Within three seasons, thousands of smallholders were delivering bright red, low-moisture chilli straight to Chinese buyers. The effect on the ground is anything but abstract: incomes climbed, women found work on sorting lines and China secured a dependable source of a kitchen staple that its domestic acreage cannot fill.
Also, at the University of Agriculture Faisalabad, the Pakistan-China Hybrid Rice Research Centre, jointly operated with the Longping High-Tech company, has released multiple varieties tailoured for different ecologies. Meanwhile, at Pir Mehr Ali Shah Arid Agriculture University in Rawalpindi, the Sino-Pak Centre of Excellence for Agricultural Advanced Technologies trains the next generation of breeders and agronomists. Pakistani students are also pursuing doctoral degrees in agronomy, food safety and supply chain management at Chinese universities each year under a bilateral talent programme. The flow of human capital is as critical as the movement of seeds.

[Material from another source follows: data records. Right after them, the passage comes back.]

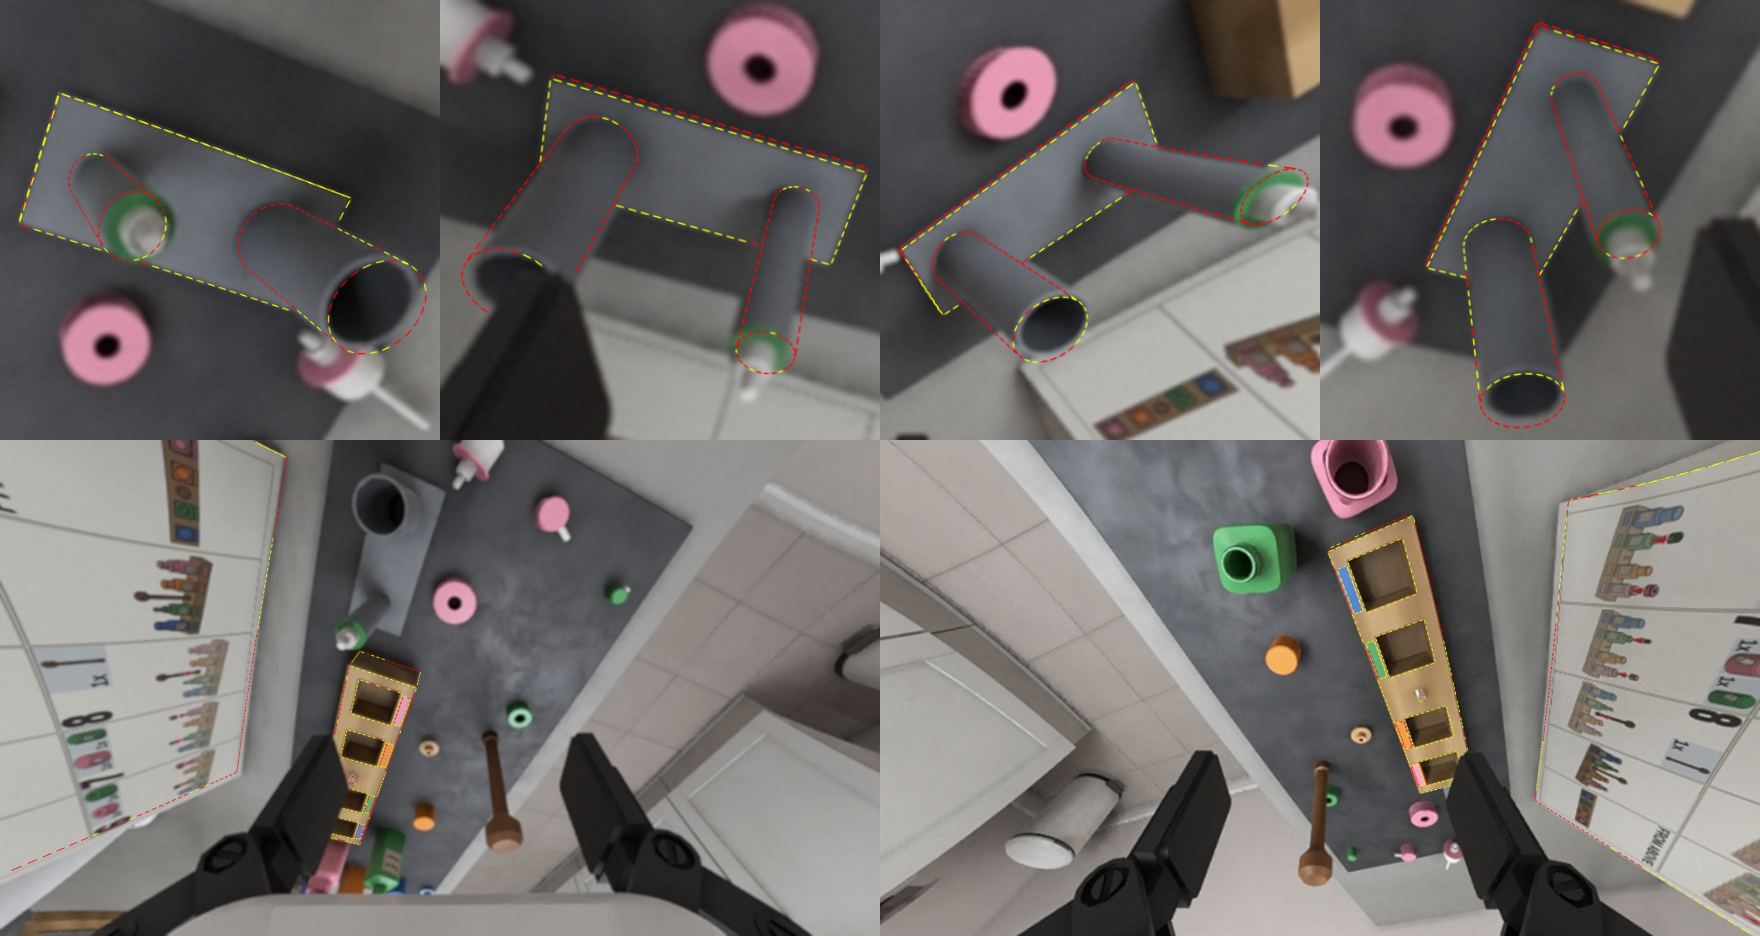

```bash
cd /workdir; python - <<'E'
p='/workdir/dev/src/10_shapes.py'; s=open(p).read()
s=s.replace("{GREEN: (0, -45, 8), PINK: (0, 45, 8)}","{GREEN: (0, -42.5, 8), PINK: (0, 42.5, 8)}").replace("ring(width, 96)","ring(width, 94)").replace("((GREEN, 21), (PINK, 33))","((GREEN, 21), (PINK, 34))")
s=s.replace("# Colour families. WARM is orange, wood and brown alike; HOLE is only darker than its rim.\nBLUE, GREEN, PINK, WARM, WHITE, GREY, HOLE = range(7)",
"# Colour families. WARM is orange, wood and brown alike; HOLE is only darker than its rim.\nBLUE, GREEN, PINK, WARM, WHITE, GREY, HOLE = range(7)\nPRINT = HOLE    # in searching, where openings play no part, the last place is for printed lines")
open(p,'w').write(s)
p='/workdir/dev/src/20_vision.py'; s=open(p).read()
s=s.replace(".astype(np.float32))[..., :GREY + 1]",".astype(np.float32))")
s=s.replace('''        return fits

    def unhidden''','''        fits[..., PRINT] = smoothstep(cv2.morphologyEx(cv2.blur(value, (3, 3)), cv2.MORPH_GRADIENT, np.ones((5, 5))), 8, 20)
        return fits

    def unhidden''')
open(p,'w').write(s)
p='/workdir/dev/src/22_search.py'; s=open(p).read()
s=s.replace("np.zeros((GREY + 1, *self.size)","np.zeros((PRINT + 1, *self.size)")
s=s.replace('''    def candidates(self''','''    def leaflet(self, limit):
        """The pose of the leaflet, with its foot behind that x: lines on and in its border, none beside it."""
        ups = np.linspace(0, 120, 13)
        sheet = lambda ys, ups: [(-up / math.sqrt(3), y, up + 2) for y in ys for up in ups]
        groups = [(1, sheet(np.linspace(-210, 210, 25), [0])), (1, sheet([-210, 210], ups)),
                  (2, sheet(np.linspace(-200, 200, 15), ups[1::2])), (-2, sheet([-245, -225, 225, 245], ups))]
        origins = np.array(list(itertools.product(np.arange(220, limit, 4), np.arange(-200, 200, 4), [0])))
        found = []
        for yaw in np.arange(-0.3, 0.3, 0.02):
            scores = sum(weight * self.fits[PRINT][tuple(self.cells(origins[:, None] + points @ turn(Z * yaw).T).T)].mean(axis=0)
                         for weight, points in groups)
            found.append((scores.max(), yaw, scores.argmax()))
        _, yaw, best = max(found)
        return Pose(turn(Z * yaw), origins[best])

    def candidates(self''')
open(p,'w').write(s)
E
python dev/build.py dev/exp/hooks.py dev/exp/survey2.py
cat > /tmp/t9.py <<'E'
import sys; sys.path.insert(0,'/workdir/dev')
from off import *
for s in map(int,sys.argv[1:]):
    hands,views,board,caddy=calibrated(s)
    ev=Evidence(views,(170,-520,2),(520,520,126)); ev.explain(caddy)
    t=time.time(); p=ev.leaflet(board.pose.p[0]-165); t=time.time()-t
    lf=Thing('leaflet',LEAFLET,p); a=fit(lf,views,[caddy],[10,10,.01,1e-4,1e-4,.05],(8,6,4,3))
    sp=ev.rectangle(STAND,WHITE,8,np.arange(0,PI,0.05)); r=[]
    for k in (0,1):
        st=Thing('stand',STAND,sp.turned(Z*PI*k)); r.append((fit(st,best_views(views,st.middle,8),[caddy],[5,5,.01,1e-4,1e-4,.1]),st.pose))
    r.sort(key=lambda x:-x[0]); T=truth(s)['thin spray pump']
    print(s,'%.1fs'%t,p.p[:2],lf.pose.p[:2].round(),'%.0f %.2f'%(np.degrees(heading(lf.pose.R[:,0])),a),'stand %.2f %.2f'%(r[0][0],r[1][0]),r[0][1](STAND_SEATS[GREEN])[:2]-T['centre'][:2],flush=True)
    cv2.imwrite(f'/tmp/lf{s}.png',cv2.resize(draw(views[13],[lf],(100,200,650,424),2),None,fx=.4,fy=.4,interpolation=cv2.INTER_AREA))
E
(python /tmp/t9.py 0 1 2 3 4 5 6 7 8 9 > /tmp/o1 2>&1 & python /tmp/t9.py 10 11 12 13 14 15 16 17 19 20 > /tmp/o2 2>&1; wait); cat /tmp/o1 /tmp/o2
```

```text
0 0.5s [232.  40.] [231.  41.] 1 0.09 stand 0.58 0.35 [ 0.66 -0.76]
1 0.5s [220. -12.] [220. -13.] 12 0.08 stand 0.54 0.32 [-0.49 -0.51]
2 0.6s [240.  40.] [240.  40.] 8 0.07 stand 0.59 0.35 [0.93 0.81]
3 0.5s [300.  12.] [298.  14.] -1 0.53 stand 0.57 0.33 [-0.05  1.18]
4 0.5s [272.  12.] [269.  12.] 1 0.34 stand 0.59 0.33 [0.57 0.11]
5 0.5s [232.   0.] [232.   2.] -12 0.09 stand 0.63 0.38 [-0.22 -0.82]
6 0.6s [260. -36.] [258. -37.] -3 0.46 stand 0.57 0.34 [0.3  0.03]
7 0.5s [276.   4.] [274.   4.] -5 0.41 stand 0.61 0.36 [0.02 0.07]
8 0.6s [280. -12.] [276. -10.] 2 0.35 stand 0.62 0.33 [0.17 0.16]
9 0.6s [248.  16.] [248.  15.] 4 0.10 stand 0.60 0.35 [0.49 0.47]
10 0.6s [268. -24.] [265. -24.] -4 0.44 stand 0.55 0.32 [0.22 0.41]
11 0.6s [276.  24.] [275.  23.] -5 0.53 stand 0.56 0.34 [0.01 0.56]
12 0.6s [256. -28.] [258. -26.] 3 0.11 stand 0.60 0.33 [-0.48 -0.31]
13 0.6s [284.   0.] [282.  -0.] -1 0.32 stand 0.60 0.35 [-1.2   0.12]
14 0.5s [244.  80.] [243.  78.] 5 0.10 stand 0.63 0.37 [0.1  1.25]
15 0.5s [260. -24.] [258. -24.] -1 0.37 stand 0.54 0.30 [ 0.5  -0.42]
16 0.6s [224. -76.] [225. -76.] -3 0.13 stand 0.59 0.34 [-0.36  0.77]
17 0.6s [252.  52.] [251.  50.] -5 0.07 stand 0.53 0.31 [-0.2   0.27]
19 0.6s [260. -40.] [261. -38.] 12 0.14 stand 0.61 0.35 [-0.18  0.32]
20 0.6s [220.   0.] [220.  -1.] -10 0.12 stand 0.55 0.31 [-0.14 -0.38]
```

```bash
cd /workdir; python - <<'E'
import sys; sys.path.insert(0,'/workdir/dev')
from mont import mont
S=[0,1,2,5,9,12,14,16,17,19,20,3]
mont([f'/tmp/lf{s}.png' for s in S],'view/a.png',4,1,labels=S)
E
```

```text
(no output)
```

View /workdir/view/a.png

The collaboration also flows in the other direction. Pakistan's prized mangoes and oranges, handled through modern cold storage and a quarantine facility at the Sost border post, reach Chinese city dwellers within days. A dedicated foot-and-mouth disease-free compartment in Punjab, built to Chinese sanitary specifications, has opened the door for heat-processed meat exports, and once protocols for frozen products are firmed up, Pakistani halal beef and mutton will target China's massive protein market. Fishermen along the Makran coast are tending China-assisted offshore fish cages that rear sea bass and cobia – their harvest appearing on dining tables in Gwadar, and soon in Guangzhou.
These projects reshape lives on both sides of the border in granular ways. A Chinese family in Chengdu stirs a pot of chilli oil that began its journey on a farm near Mirpurkhas. A rice grower in Punjab uses a smartphone app linked to a weather station donated by a Xinjiang agricultural extension programme, saving his water while increasing yield. A Chinese agricultural machinery firm selling drip irrigation systems in Bhakkar discovers that its invention can withstand the ferocious summer heat of Thal desert, a finding that refines its equipment for Africa. Knowledge travels both ways.
All of this is backed by hard institutional scaffolding of the Joint Committee on Agriculture, a dedicated working group under CPEC, and a pipeline of investment in fertiliser and pesticide plants inside the Special Economic Zones. An agricultural industrial park near Gwadar is being designed to process fruit and seafood for export, creating thousands of jobs.
China's own agrarian miracle had been built on decades of steady, patient reform. It did not happen overnight, and neither will Pakistan's. But the 75th anniversary of diplomatic ties offers a moment to take stock of how far the collaboration has travelled.
In 1951, a handful of agricultural experts exchanged pleasantries. In 2026, a farmer in Okara irrigates his potato crop with a sensor that pings a satellite controlled from Beijing. Landlocked Punjab's produce travels on the same Karakoram Highway that donkey carts once struggled across. The bridge between the two old friends, it turns out, is made not just of steel and concrete but of grain, fruit and a shared determination to eat well, together, for the next 75 years.